En estos días tan duros de la pandemia, los medios de comunicación hablan mucho de las personas solas, las que pasan estas fechas en sus casas. Y abundan discursos de una sociología más bien barata. No siempre, sin embargo, las cosas son así. Una buena parte de las personas que viven solas, incluidas las mayores, han aceptado con inteligencia y sosiego su condición. Incluso la prefieren a otras opciones. Tienen su pensión, su hogar, sus recuerdos, sus paseos, sus costumbres, su televisión, sus lecturas, y sus ratos de quietud que no les conducen forzosamente a la tristeza. Sino más bien a una lucidez serena, la de quien intuye que ya no le queda mucho tiempo en el planeta, pero que sabe disfrutar de lo que la vida aún le depara. Incluso muchas personas mayores tienen hijos, y también nietos, y son felices de verse pongamos una vez a la semana. Pero también son felices de volver a su soledad, a sus rutinas y a sus amigos. Diferente es el caso de quienes están enfermos o no pueden valerse por sí mismos. Pero los que sí pueden vivir a su modo, que son la mayoría, probablemente no querrían cambiar de estatus. Por algo se preguntaba Miguel Delibes, cuando enviudó y todo el mundo parecía buscarle una novia: «¿y qué pinto yo en la cama con una señora de sesenta años a la que no conozco de nada?»

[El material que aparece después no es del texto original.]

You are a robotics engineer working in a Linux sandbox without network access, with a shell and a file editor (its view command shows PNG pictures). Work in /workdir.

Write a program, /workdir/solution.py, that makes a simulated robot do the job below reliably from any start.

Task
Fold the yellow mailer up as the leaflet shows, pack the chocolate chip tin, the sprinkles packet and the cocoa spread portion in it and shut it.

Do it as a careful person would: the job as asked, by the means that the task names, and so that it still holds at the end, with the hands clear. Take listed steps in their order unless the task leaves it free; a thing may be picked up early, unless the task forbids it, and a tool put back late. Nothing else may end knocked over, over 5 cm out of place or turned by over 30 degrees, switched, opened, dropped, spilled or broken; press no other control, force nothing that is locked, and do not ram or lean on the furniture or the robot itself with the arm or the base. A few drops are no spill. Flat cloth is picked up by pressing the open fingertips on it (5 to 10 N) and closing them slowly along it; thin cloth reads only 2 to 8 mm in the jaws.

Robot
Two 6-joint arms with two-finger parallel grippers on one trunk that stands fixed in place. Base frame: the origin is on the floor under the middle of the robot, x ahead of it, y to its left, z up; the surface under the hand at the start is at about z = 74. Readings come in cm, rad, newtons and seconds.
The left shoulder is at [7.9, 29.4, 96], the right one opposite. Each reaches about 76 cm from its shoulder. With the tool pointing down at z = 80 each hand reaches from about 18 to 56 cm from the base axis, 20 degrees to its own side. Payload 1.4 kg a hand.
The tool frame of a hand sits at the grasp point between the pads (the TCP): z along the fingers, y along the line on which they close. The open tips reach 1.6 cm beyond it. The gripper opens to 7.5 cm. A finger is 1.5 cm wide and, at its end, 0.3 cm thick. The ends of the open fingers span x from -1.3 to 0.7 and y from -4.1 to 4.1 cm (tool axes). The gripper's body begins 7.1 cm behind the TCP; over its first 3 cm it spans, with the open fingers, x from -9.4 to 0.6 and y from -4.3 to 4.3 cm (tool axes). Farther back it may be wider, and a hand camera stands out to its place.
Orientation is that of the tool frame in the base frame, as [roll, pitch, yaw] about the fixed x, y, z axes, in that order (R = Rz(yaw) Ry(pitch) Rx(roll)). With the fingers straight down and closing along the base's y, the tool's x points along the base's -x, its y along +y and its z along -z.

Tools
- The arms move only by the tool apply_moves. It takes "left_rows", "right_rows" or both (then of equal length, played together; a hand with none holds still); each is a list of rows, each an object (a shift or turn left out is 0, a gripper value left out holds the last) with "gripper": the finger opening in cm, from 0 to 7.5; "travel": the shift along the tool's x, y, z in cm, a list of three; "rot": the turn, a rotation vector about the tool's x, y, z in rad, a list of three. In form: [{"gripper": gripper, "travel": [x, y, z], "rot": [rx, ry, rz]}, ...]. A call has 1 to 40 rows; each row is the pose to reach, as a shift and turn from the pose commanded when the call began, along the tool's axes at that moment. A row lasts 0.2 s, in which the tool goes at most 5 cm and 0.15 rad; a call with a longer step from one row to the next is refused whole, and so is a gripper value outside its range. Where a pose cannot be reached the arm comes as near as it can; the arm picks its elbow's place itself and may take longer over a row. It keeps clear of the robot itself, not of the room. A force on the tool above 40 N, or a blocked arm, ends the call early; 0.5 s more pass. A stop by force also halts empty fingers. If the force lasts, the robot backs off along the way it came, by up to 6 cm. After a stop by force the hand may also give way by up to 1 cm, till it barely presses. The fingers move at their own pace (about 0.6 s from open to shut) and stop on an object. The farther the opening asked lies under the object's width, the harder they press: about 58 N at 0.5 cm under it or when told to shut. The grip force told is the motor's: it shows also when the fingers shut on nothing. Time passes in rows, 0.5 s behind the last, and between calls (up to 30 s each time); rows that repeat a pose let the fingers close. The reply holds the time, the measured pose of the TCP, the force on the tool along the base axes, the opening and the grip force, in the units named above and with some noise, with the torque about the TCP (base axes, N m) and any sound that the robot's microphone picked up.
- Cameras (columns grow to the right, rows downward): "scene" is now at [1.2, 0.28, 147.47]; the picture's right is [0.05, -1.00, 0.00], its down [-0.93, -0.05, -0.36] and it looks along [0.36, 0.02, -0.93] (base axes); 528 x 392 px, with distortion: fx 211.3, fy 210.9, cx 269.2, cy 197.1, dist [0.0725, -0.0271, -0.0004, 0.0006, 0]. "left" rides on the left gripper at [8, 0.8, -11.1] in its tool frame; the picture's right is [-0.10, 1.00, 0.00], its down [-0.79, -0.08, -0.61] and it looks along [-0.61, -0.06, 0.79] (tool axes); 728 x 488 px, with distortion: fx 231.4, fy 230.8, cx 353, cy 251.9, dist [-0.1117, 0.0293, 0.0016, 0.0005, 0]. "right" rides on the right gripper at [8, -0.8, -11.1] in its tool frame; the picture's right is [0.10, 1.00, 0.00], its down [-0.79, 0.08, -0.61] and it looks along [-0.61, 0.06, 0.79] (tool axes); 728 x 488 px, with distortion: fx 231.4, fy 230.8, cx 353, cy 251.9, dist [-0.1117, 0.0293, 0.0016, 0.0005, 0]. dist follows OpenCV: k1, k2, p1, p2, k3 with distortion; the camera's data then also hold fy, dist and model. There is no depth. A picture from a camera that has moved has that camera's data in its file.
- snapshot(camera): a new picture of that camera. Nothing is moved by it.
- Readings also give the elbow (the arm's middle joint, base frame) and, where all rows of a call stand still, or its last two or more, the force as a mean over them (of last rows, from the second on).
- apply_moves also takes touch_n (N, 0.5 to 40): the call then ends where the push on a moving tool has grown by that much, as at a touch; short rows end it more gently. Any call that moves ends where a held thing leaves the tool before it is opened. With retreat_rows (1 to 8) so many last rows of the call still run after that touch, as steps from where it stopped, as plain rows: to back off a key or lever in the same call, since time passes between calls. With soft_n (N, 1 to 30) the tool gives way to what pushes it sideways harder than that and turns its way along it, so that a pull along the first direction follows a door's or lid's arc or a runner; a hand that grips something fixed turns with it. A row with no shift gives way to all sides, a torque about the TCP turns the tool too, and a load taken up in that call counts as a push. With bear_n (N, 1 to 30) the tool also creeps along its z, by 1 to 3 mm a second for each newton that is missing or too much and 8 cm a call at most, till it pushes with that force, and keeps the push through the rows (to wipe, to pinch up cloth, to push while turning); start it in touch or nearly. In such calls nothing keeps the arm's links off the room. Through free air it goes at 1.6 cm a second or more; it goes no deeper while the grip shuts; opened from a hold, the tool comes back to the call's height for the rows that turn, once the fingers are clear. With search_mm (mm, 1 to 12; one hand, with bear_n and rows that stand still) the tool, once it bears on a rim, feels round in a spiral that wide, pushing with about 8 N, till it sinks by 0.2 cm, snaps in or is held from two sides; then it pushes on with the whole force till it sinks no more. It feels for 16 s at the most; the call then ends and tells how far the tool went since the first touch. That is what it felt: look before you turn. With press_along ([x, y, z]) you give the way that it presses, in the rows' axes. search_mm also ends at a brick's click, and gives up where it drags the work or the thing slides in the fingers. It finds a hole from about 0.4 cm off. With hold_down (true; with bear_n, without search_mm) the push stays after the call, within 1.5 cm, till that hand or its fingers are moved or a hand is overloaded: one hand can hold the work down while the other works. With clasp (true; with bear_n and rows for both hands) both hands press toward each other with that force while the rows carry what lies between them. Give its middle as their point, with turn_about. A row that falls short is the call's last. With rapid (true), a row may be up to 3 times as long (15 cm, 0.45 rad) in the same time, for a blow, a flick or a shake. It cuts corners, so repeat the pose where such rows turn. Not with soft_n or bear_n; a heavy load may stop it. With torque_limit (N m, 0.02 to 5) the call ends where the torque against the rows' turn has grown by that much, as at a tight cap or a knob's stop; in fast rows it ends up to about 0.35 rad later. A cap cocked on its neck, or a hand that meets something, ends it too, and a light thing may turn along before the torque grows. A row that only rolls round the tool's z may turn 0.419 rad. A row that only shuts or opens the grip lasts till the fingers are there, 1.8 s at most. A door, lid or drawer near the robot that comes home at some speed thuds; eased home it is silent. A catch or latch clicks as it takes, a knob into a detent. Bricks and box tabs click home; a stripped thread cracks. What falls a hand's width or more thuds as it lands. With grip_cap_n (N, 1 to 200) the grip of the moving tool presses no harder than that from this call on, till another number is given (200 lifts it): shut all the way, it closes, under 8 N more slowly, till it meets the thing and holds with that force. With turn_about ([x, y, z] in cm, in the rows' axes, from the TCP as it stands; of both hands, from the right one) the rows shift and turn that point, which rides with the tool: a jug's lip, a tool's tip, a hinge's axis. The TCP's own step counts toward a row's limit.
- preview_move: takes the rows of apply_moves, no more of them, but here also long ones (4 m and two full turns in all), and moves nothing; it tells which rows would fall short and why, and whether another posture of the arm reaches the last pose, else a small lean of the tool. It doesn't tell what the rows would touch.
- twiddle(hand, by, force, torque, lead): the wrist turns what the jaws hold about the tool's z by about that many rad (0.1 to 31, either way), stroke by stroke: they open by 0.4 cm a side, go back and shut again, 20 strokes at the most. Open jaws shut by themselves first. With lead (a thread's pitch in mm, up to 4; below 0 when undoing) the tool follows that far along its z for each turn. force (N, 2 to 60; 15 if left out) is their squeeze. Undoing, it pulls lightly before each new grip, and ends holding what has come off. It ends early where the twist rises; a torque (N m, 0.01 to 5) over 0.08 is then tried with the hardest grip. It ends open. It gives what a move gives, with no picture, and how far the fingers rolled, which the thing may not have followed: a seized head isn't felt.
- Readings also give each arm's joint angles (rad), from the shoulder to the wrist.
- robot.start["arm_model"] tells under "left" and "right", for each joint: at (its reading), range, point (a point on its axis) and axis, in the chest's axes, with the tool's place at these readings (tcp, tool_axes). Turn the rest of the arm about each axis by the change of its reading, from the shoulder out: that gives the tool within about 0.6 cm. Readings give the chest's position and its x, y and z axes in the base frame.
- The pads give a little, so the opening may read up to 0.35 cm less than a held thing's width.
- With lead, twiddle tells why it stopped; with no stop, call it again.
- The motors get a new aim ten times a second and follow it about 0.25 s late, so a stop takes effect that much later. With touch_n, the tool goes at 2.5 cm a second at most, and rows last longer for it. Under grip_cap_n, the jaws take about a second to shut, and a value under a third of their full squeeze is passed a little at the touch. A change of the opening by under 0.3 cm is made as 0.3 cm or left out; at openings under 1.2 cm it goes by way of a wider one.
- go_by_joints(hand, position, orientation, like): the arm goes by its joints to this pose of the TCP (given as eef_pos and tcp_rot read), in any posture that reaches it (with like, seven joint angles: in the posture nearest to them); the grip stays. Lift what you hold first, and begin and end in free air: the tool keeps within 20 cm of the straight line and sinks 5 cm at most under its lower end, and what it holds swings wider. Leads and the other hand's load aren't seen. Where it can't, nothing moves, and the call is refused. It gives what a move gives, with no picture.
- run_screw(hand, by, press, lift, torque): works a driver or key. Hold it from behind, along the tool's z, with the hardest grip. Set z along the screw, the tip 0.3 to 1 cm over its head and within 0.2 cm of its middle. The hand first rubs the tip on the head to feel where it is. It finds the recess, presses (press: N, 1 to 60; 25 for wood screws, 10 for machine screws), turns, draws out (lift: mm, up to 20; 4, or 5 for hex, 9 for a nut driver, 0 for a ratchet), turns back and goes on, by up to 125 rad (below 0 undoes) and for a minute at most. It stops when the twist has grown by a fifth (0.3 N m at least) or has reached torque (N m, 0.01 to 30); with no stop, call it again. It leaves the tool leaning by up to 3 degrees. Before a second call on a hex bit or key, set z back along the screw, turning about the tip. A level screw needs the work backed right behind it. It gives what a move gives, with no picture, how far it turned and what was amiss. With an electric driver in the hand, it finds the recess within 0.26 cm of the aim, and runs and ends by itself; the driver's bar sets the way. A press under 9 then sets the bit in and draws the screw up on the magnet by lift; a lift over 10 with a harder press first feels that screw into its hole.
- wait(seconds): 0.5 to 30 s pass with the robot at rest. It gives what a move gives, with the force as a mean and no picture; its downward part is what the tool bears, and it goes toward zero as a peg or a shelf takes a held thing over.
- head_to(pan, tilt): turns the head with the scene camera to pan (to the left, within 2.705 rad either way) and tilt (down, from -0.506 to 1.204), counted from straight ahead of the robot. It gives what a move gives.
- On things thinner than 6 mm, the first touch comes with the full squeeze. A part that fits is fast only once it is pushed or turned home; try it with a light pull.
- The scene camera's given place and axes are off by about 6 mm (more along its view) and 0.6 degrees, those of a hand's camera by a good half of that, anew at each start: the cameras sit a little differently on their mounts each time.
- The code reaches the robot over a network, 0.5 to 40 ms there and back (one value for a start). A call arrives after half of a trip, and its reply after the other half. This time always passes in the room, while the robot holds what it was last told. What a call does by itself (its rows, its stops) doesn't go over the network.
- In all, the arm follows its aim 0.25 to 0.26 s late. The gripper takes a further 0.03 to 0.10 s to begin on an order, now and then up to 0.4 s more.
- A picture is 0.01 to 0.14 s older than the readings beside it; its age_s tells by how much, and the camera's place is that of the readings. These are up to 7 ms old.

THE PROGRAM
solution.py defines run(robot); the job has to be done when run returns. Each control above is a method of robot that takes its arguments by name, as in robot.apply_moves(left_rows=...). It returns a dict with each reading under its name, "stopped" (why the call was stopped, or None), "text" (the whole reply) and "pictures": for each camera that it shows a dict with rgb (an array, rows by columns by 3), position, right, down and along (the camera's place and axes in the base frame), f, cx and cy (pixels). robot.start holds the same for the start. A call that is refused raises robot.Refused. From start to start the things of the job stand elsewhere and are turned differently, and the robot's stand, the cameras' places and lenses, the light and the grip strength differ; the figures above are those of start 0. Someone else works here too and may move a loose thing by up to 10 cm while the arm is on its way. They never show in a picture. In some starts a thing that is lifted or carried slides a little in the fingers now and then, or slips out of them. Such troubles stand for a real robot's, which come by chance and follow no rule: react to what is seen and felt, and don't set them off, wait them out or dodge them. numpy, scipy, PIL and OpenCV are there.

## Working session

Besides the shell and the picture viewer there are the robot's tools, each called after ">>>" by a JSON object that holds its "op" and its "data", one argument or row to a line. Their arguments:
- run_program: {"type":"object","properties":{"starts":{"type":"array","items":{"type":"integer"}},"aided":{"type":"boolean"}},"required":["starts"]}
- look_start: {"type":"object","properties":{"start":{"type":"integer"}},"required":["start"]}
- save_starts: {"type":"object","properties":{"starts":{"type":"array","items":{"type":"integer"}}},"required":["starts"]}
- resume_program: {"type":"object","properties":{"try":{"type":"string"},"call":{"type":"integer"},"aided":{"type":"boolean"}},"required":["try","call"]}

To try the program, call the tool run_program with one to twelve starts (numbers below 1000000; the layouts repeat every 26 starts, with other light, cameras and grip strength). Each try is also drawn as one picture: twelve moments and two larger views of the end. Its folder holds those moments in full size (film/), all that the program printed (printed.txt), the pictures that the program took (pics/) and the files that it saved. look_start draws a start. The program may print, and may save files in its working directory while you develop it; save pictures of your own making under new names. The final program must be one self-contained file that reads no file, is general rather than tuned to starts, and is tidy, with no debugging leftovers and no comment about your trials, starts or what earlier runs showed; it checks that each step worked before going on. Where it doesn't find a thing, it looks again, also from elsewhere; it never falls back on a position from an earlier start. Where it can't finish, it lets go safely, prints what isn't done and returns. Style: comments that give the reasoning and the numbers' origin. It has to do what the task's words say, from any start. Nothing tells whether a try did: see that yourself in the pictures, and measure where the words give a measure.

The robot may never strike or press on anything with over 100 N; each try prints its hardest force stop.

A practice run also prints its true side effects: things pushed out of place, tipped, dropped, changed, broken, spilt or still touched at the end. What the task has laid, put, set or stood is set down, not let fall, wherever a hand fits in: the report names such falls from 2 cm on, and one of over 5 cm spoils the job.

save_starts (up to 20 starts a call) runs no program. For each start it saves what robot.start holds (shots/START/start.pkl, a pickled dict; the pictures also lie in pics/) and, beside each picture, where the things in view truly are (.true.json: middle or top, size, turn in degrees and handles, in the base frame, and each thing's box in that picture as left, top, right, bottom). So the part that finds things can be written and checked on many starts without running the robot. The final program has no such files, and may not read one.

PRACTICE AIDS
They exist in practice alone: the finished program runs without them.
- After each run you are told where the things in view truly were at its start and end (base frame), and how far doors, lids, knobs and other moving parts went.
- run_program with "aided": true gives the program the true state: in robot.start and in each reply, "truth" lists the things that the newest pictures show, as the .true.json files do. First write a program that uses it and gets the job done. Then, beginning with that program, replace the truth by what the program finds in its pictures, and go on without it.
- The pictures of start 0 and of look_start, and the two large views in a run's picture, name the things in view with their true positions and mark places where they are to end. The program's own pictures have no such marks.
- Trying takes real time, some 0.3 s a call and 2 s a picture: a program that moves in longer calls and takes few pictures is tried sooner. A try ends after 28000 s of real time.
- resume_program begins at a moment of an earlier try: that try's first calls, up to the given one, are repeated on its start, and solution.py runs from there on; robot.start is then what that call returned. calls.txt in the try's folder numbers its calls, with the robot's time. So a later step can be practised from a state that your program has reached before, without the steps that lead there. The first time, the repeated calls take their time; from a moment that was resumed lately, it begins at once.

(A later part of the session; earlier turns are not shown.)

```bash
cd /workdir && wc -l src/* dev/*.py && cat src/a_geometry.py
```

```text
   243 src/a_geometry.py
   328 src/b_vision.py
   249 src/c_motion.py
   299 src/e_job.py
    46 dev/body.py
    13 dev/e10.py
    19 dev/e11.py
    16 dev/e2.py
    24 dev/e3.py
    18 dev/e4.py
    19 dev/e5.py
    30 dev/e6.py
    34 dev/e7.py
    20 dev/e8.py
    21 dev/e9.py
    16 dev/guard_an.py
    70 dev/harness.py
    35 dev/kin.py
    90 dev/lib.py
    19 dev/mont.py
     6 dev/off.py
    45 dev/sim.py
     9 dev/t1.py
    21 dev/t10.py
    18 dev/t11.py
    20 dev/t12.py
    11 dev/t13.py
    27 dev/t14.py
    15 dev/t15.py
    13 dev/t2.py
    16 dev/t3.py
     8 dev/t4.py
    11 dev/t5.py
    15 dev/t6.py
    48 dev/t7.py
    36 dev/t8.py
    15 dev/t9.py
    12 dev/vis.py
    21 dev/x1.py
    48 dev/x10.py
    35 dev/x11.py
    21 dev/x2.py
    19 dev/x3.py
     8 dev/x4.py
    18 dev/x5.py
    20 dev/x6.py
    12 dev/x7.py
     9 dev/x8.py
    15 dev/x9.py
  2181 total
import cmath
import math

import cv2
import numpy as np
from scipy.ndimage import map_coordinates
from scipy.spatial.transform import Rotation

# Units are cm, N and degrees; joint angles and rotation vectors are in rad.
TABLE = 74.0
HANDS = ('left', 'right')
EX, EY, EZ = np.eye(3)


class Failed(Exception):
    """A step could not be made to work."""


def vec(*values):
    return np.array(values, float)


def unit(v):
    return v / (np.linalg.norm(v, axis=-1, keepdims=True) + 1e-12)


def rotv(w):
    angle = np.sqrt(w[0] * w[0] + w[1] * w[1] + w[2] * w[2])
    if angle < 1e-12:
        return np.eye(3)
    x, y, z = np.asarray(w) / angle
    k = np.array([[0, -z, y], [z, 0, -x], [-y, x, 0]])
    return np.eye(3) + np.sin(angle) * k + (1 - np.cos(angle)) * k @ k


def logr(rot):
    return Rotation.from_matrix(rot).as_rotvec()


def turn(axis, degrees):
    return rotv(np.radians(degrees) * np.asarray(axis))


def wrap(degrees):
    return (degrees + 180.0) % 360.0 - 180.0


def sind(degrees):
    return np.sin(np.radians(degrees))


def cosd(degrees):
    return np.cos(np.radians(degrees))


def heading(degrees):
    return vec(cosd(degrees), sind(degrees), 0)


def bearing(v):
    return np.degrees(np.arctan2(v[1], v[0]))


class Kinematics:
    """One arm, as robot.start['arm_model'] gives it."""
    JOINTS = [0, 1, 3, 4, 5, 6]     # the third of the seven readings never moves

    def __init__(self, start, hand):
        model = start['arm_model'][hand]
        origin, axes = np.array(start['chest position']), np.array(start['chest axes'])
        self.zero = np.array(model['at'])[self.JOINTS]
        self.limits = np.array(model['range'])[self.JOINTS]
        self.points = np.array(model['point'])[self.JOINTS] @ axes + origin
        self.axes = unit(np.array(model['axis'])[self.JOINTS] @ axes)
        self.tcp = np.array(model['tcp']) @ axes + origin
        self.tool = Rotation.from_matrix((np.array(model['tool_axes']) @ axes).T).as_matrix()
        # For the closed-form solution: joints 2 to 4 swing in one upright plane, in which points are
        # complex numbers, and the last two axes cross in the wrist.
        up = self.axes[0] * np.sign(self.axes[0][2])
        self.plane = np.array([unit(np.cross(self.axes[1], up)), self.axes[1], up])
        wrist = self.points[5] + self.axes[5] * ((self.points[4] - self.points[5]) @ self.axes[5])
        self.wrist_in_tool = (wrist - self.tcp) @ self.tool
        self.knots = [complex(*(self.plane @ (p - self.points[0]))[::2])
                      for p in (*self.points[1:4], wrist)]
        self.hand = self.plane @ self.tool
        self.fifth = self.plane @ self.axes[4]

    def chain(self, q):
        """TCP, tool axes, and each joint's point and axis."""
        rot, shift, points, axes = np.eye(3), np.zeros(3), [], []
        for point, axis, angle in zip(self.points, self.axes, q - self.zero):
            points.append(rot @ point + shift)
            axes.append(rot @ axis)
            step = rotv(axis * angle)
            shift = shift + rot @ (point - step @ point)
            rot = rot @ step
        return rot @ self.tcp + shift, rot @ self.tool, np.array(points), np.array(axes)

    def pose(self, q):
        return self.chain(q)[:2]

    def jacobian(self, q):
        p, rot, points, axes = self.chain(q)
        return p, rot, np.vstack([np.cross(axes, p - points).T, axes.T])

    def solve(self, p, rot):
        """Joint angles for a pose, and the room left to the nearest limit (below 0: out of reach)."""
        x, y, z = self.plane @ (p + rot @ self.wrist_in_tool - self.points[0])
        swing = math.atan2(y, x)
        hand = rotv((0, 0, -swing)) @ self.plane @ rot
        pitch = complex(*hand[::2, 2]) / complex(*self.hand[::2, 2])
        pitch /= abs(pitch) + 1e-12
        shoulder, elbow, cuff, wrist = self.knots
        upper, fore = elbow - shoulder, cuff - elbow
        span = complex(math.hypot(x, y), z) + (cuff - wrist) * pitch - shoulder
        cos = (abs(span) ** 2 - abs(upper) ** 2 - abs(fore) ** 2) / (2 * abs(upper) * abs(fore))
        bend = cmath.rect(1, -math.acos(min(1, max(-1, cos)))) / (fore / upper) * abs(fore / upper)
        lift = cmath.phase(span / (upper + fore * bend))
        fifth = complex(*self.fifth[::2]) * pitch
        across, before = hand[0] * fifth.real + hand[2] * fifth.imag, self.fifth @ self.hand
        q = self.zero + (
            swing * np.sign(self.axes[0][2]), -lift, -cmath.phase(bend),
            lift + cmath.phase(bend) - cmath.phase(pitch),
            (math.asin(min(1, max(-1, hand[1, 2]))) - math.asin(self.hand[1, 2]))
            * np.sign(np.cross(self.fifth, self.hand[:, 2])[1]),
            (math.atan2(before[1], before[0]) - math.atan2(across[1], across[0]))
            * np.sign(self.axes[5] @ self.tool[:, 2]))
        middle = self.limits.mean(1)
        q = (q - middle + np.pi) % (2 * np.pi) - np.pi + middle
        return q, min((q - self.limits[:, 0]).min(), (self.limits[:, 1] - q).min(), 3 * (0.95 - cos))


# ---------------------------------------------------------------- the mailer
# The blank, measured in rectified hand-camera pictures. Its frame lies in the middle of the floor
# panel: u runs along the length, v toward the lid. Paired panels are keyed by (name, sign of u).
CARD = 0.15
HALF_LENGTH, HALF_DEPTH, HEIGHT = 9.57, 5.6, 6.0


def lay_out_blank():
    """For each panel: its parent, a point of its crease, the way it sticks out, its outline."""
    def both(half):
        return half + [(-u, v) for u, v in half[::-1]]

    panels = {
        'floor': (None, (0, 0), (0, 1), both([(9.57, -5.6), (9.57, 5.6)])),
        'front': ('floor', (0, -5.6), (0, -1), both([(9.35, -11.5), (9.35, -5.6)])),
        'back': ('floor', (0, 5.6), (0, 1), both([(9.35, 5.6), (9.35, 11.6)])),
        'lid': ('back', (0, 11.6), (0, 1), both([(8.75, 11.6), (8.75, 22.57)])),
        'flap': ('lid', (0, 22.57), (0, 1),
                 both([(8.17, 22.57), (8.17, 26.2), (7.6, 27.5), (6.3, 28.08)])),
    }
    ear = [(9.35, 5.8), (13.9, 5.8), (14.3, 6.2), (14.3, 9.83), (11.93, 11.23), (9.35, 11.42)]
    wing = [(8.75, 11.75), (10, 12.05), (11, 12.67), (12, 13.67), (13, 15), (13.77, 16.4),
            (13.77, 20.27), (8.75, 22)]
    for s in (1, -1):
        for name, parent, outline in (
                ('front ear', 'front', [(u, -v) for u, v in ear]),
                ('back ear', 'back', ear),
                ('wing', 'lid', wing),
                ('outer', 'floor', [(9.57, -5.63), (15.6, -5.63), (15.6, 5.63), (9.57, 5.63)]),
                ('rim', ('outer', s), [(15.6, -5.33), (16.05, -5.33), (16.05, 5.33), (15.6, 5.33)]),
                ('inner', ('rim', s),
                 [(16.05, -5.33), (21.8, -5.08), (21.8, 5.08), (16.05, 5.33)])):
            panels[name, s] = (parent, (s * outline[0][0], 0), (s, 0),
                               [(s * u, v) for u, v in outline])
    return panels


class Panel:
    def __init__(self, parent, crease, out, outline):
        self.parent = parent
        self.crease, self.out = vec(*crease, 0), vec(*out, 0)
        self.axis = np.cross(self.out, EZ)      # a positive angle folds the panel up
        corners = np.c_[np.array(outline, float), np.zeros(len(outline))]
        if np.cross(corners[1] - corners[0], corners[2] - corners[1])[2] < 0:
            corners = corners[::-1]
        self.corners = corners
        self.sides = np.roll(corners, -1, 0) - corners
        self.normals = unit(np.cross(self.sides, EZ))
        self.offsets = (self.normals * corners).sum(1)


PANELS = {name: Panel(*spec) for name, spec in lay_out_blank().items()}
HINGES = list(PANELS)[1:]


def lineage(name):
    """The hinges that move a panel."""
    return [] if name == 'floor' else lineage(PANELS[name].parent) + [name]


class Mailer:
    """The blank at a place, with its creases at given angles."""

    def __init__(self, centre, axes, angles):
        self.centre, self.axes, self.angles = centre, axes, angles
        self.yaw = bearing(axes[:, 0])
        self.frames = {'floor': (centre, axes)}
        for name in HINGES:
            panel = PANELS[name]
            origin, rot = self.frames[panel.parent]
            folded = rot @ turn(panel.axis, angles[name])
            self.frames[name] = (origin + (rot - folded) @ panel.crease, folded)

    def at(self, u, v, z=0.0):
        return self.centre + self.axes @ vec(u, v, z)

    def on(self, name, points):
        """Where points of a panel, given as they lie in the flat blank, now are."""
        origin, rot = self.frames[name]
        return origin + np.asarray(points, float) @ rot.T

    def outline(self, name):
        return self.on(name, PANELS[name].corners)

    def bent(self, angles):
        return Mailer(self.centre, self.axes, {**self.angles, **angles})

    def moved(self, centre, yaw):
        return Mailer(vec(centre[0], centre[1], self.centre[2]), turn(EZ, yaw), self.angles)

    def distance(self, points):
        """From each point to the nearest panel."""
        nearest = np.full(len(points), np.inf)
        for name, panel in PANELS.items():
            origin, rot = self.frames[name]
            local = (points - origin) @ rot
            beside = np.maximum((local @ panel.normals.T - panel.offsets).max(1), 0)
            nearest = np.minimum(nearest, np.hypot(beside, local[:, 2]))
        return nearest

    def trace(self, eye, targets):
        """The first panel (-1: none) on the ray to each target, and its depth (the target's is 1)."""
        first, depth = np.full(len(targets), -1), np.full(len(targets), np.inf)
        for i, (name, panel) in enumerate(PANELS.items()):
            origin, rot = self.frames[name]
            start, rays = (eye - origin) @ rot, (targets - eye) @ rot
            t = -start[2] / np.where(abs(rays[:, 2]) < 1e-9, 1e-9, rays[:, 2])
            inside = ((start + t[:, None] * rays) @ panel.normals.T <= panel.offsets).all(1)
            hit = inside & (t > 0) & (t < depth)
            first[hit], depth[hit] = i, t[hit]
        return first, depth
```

Tiene mala prensa la soledad en España. De ahí la montaña de lamentaciones que escuchamos desde que estalló la infame crisis del coronavirus. Pero lo cierto es que nuestros mayores, y desde hace ya muchos años, han ido aprendiendo a gozar de la soledad. Es decir, de escuchar música; de ver espectáculos deportivos, de viajar; de huir de los programas políticos y de disfrutar de los documentales científicos, geográficos o culturales. Sin que nadie les moleste. Por lo demás, es cierto que no debemos creer que la soledad sea una situación idílica, pues también puede tener sus aspectos dolorosos. Pero, en general, se aprende a vivir en esa nueva tesitura, y a no tener miedo del final. No hay que ponerse trágicos.